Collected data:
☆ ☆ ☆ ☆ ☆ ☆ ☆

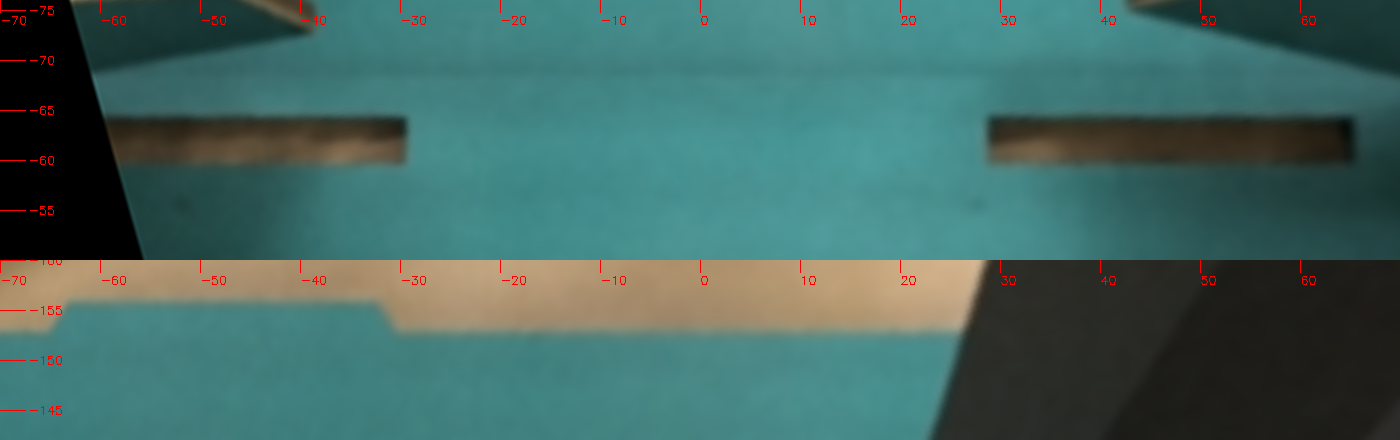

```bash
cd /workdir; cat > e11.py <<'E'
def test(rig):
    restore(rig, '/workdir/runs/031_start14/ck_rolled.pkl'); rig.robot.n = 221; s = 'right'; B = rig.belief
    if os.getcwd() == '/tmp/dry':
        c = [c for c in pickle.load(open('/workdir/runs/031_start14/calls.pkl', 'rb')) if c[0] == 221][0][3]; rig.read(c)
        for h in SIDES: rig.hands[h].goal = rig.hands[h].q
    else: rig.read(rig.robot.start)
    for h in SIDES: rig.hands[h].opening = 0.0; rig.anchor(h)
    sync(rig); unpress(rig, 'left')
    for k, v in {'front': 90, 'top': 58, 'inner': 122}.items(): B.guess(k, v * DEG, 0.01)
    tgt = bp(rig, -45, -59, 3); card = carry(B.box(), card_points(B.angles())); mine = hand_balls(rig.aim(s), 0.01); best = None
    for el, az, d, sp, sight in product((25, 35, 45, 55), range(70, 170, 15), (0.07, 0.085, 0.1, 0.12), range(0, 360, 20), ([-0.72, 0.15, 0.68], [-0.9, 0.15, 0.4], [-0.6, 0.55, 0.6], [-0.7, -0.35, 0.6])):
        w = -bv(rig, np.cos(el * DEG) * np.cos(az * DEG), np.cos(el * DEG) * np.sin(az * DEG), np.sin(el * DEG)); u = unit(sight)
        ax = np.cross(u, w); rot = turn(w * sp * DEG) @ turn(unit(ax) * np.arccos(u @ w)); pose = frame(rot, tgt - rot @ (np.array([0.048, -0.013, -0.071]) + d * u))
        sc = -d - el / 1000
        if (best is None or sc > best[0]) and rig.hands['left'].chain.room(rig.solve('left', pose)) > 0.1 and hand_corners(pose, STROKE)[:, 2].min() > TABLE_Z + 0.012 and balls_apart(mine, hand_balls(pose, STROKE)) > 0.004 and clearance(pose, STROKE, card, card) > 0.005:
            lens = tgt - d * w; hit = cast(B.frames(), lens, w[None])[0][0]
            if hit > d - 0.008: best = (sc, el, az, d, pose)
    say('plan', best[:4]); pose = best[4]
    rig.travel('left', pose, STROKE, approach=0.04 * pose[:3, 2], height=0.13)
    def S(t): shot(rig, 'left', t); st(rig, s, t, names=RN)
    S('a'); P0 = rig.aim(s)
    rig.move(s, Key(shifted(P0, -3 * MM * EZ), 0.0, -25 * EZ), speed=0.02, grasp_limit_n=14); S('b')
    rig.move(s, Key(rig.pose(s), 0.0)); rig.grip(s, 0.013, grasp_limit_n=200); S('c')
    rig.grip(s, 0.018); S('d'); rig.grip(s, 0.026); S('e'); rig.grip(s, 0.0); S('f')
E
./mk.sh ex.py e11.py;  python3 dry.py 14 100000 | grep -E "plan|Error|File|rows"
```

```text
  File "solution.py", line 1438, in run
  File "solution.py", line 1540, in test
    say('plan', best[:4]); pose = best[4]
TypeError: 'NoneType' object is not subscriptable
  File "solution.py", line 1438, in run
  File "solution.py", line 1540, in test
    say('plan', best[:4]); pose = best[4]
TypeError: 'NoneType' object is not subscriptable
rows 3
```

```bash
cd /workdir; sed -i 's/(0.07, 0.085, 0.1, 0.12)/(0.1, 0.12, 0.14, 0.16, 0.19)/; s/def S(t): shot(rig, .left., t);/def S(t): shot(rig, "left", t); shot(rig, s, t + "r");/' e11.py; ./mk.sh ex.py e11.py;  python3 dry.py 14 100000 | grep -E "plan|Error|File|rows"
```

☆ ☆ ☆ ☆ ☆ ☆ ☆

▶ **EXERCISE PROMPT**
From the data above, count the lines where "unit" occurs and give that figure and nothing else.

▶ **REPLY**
2